Suggested first session tomorrow
git push origin main(after authenticating)- Open the WinUI project in Visual Studio if you have it installed; the F5 launch path will show the actual activation error in a way the command-line launch doesn't.
- If no VS, attach windbg / dnSpy to the .exe at launch and capture the
actual exception. The COREHOST trace I dumped to
$env:TEMP/teamsiso-corehost.logmay still be there for context. - Once activation works, mock data renders → you'll see the new design.

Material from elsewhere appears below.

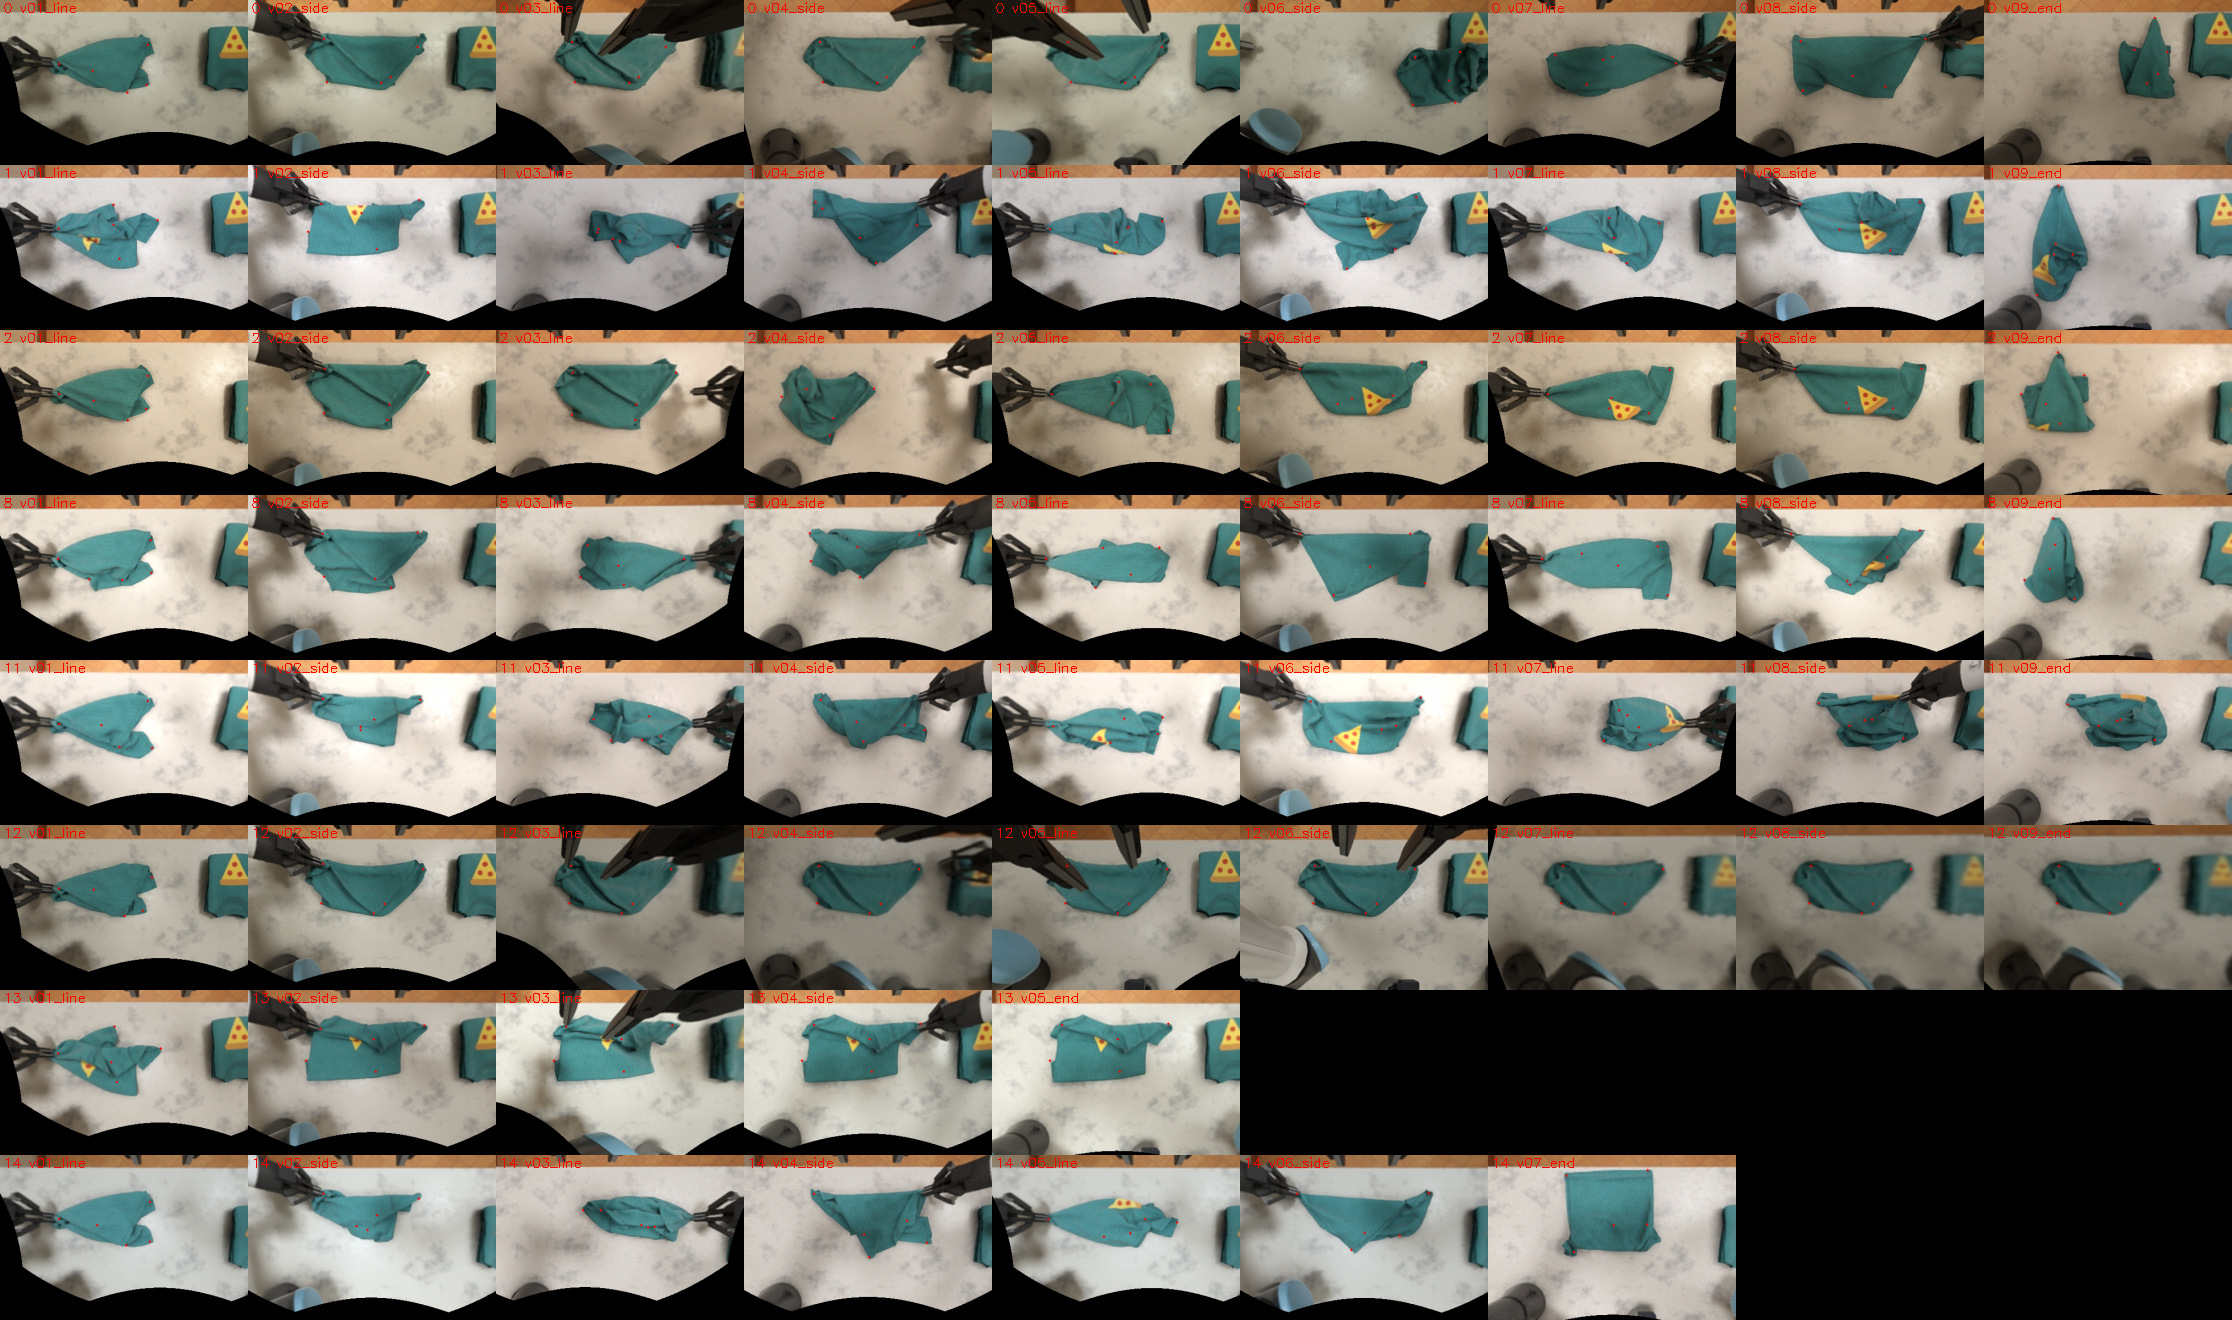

- Decide between continuing in-place (port view-models next) or integrating an HTML control panel preview to show stakeholders before the WinUI 3 build is feature-complete.
Honest assessment
The redesign work is solid; the design system is real, the XAML matches the shape brief faithfully, and the theme infrastructure is correct. The activation issue is annoying but isolated — it's a build/runtime configuration problem, not a design or architecture problem. Five minutes with the actual error message in hand and it's likely a one-line csproj fix.
The biggest risk to the v1.0 timeline isn't tonight's work; it's the WinUI 3 view-model wiring (Phase 4) and the secondary windows (Phase 6). Those need real-meeting testing time once the build runs.